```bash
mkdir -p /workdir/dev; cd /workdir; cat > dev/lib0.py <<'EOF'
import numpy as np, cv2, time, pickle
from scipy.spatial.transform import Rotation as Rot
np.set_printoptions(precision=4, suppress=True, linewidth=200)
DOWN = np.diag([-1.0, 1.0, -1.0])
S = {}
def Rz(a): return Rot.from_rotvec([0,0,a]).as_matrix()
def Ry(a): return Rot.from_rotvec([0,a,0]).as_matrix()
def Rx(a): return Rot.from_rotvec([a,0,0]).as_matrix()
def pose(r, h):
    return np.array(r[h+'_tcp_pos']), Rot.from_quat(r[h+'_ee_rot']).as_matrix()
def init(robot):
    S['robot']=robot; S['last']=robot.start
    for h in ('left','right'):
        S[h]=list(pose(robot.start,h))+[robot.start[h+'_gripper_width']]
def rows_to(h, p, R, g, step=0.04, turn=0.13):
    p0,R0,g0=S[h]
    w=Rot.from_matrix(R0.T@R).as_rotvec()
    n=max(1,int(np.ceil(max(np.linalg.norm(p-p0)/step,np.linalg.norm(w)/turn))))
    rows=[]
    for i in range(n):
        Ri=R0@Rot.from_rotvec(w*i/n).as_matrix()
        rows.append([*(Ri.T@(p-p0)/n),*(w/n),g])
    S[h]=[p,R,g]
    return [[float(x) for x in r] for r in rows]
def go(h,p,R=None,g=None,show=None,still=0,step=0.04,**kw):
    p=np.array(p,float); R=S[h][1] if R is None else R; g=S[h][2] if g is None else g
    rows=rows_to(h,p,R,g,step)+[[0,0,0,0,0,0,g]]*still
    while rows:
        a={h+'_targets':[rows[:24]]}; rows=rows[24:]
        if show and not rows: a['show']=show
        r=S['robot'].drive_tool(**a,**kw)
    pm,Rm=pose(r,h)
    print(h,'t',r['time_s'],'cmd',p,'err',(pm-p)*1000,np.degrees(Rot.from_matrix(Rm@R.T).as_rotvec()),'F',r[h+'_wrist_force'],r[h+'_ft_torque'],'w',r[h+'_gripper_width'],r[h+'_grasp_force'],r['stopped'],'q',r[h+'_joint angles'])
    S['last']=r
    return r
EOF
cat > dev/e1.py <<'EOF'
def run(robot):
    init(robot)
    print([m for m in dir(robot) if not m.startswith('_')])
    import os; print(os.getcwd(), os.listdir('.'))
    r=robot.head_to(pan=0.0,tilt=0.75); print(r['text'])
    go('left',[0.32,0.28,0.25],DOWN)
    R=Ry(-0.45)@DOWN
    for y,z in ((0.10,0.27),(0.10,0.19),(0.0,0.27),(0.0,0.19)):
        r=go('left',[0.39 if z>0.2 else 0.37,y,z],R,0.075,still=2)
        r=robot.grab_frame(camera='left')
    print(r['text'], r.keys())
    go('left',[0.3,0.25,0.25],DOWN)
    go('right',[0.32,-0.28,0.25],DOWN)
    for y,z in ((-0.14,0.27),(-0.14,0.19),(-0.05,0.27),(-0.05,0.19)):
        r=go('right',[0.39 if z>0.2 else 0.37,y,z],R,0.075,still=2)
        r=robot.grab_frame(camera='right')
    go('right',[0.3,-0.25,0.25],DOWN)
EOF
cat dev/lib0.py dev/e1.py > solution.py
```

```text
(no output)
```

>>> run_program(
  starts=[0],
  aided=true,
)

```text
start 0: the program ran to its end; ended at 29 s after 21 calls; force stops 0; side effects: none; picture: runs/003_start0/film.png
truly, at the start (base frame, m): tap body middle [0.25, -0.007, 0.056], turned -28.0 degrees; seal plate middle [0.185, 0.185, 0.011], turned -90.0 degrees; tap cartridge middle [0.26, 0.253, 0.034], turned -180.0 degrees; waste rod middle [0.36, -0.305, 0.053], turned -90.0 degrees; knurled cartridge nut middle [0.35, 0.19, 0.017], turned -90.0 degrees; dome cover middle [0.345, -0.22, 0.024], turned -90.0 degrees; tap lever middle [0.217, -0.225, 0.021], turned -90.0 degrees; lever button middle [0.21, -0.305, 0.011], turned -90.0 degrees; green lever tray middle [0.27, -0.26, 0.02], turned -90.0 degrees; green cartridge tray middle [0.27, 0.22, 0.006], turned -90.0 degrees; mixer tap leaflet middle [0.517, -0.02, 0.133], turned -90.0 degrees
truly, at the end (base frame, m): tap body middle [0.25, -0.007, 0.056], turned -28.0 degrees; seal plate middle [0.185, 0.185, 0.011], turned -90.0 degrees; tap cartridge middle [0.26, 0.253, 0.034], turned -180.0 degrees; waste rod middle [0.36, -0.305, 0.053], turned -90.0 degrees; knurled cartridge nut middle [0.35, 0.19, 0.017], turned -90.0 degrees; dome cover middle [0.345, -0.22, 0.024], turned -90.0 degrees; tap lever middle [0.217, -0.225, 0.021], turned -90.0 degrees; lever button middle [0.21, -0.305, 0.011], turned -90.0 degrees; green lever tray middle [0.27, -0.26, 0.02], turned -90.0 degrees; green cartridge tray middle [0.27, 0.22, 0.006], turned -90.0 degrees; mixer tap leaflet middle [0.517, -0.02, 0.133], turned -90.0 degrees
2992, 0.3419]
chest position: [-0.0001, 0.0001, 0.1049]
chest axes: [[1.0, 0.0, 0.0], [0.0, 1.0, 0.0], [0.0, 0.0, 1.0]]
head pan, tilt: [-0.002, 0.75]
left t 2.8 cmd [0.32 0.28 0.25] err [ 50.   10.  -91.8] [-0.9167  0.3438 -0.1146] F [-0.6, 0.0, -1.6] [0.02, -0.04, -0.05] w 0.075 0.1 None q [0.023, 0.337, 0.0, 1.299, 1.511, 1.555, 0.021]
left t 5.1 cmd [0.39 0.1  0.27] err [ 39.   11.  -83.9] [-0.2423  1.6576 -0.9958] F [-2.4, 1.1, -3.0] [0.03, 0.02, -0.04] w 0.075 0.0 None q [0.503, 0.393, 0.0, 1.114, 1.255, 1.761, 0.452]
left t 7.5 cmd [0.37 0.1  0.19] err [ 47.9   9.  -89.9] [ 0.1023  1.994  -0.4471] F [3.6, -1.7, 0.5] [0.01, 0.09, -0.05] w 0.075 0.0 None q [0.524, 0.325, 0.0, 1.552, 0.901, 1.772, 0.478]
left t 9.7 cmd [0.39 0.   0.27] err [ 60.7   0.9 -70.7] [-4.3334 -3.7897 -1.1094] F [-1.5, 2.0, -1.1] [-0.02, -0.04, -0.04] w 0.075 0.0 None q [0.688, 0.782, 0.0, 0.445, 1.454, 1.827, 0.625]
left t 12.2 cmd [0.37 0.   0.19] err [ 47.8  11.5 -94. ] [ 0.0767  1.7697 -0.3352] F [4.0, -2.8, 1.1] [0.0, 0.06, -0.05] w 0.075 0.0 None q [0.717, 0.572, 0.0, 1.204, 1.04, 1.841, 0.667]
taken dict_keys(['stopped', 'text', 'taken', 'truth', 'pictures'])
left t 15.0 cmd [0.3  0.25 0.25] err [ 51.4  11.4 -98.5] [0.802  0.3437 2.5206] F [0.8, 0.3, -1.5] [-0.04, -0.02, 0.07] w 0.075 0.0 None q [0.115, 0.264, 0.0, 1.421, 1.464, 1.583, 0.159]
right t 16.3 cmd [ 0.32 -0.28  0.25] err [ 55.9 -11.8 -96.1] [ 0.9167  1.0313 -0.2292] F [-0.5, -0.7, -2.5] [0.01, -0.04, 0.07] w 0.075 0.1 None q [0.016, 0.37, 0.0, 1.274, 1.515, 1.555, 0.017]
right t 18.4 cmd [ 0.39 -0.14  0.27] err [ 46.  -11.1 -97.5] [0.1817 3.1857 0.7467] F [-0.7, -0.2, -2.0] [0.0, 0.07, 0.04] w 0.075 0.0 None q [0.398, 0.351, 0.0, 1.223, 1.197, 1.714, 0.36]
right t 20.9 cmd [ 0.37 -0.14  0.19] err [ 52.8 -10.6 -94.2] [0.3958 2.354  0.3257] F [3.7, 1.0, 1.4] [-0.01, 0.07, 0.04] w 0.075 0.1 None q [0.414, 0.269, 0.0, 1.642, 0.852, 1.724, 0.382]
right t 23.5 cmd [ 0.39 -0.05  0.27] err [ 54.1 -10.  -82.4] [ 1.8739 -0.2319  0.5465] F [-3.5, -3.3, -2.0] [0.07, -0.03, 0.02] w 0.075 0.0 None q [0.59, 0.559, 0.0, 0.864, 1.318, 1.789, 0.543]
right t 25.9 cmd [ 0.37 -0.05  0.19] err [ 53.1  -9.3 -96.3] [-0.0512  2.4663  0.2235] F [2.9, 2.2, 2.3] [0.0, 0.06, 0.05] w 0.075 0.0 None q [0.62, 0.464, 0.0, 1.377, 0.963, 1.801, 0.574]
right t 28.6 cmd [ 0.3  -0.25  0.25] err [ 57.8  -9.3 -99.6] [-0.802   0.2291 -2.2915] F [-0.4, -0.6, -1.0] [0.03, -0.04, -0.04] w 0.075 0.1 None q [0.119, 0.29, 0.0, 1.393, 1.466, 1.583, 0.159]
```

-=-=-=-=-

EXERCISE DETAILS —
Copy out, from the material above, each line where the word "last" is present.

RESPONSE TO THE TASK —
    S['robot']=robot; S['last']=robot.start
    S['last']=r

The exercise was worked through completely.